CSファイナル3連勝で日本シリーズへ

チームを13年ぶりの日本シリーズへ導いた岡田監督
18年ぶりのリーグ優勝を飾った
阪神が、2位・
広島と激突したCSファイナルステージでも3連勝で日本シリーズ進出と圧倒した。
3試合はいずれも先制点を許したが、試合をひっくり返す強さがある。第1戦は先制された直後の4回に
森下翔太の左越えソロで同点に追いつき、5回に
村上頌樹と
近本光司の連続適時打で3点を勝ち越した。村上は6回1失点と先発できっちり試合をつくり、7回以降は4投手の継投策で無失点に抑えて4対1と快勝。
第2戦も投手力で制した。初回に先制点を許したが、2回に
ノイジーの右前適時打と敵失が絡みすぐに追いつく。先発の
伊藤将司は制球がばらつき本来の状態ではなかったが要所をきっちり締め、7回1失点の好投。救援陣も踏ん張り、9回二死満塁から八番・
木浪聖也の右前打で2対1とサヨナラ勝ちを飾った。第3戦は七番・
坂本誠志郎が2本の適時打を放つなどこの日も伏兵が奮闘。自慢の救援陣が6回以降を無失点で切り抜け、4対2と競り合いを制した。
敵コーチが見た阪神の強さ
今年の阪神は一過性の勢いではなく、個々の選手が勝つための役割を遂行している。
巨人で今季打撃チーフコーチを務めた
大久保博元氏は実際に対戦し、その強さを週刊ベースボールのコラムで以下のように振り返っている。
「1年間戦って強いチームとそうでないチームとの差を感じたこともありましたね。もちろん、打撃の面では責任を感じていますよ、ということを前提で話します。やはり、強いチームは、守備の面で何かあったときに、内野陣がすぐ集まっているな、ということです。優勝した阪神は特にそこの傾向が強かったなあ、と。
大山悠輔、木浪聖也、
佐藤輝明、
中野拓夢の内野陣が、小さなことでも、誰かが投手の近くに行くとスーッとマウンドに集まっていました。
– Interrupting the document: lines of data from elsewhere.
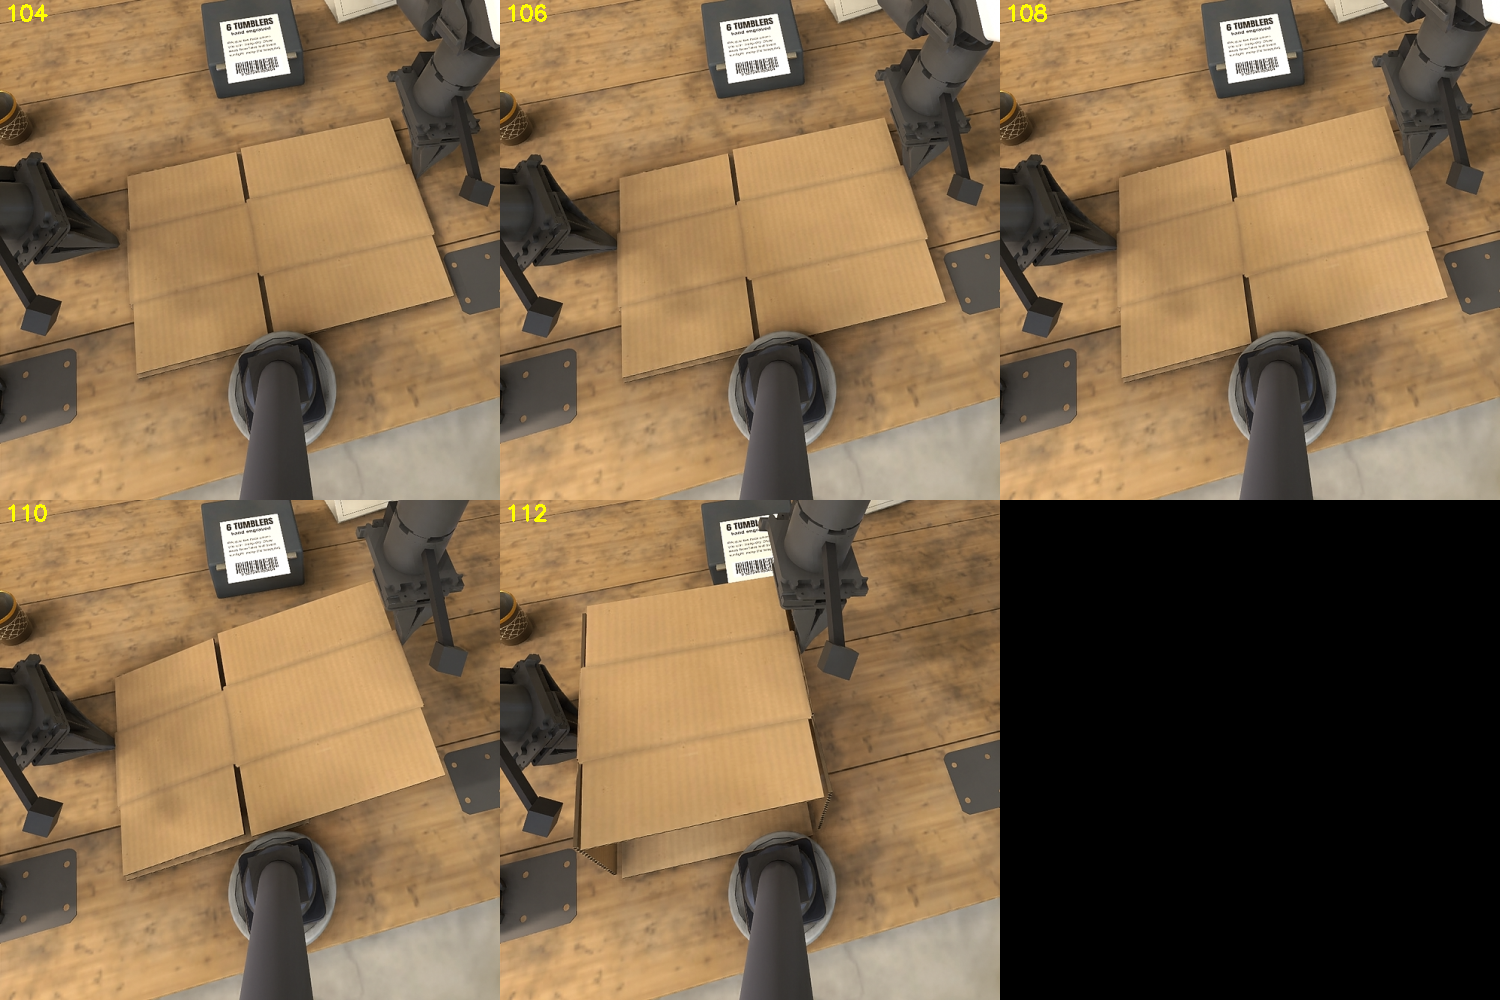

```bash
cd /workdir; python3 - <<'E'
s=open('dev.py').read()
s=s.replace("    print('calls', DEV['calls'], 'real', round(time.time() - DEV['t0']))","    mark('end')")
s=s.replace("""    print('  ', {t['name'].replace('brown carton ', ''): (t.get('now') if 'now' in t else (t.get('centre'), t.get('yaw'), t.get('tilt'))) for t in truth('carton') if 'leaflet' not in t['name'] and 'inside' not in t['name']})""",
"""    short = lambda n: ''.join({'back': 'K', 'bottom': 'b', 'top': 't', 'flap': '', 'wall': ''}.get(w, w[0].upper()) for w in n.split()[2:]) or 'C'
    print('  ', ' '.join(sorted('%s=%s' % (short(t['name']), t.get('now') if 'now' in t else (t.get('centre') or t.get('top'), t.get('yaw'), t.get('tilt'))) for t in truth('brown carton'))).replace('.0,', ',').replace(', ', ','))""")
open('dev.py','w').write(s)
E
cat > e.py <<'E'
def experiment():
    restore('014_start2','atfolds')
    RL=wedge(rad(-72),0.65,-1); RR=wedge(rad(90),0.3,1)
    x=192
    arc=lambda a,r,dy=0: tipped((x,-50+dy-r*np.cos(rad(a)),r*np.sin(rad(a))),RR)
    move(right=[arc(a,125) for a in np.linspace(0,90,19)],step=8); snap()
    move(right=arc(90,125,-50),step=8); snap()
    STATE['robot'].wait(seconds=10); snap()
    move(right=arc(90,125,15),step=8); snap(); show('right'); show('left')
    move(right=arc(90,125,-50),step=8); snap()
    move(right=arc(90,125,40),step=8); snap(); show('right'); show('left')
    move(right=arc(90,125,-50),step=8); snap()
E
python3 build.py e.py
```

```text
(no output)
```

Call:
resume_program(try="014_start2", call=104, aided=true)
西武の黄金期のときの内野陣も、そういうことがよくありました」
「それはチームの意識が一つになっているという証拠でもあります。全員が勝利への意識が高いので、危険を察知して、自ら間(ま)を取りにいったりできるんです。巨人を含めBクラスのチームを見ているとそこが希薄に見えました。現場の選手たちは自分自身のことで必死なので、そういう部分に気が付かないことが多いんです。だからそこに助言をいれられるのは担当コーチです。ただ、それを担当コーチに言うと、私の越権行為になりますので、伝えていませんでした。それと先週もお話をしましたが、走塁の部分です。阪神の大山を例に出してしまいますが、四番があれだけ手を抜かずに走ったら、チームはいい方向に行きます」
チーム戦略の転換が奏功

阪神がFAで選手を獲得したのは18年オフの西勇が最後だ
阪神の強さの源として、チーム戦略の転換が挙げられる。かつてはFA補強に積極的なチームだったが、
金本知憲元監督の下で生え抜きの選手育成に重点を置く方針にシフト。
矢野燿大前監督も継承した。
青柳晃洋、伊藤将、村上、大山、佐藤輝、中野、近本と生え抜きが攻守の核になっている球団は強い。ドラフト戦略は高く評価されるべきだろう。最後にFA市場で獲得した選手は2018年オフの
西勇輝。昨オフは
森友哉(
オリックス)、
近藤健介(
ソフトバンク)に複数球団が興味を示したが、阪神は獲得レースに参戦しなかった。
今オフのFA市場でも球団の方針は変わらないだろう。
中田翔(巨人)、
山川穂高(西武)、
松井裕樹(
楽天)、
田口麗斗(
ヤクルト)、
加藤貴之(
日本ハム)、
山崎福也(オリックス)の動向に注目が集まるが、獲得を見送る公算が高い。
スポーツ紙記者は「チーム強化の観点でFA補強は即効性があるが、長期的視点で見ると若手の出場機会が失われるデメリットがある。今の阪神は投打で生え抜きのレギュラーが固まり、数年後の主力として期待される若手の成長株も順調に育っている。現有戦力で来季もリーグ連覇する力は十分に備わっている」と評する。
名将・
岡田彰布監督の下で黄金時代へ――。本物の強さを証明するため、38年ぶりの日本一を目指す。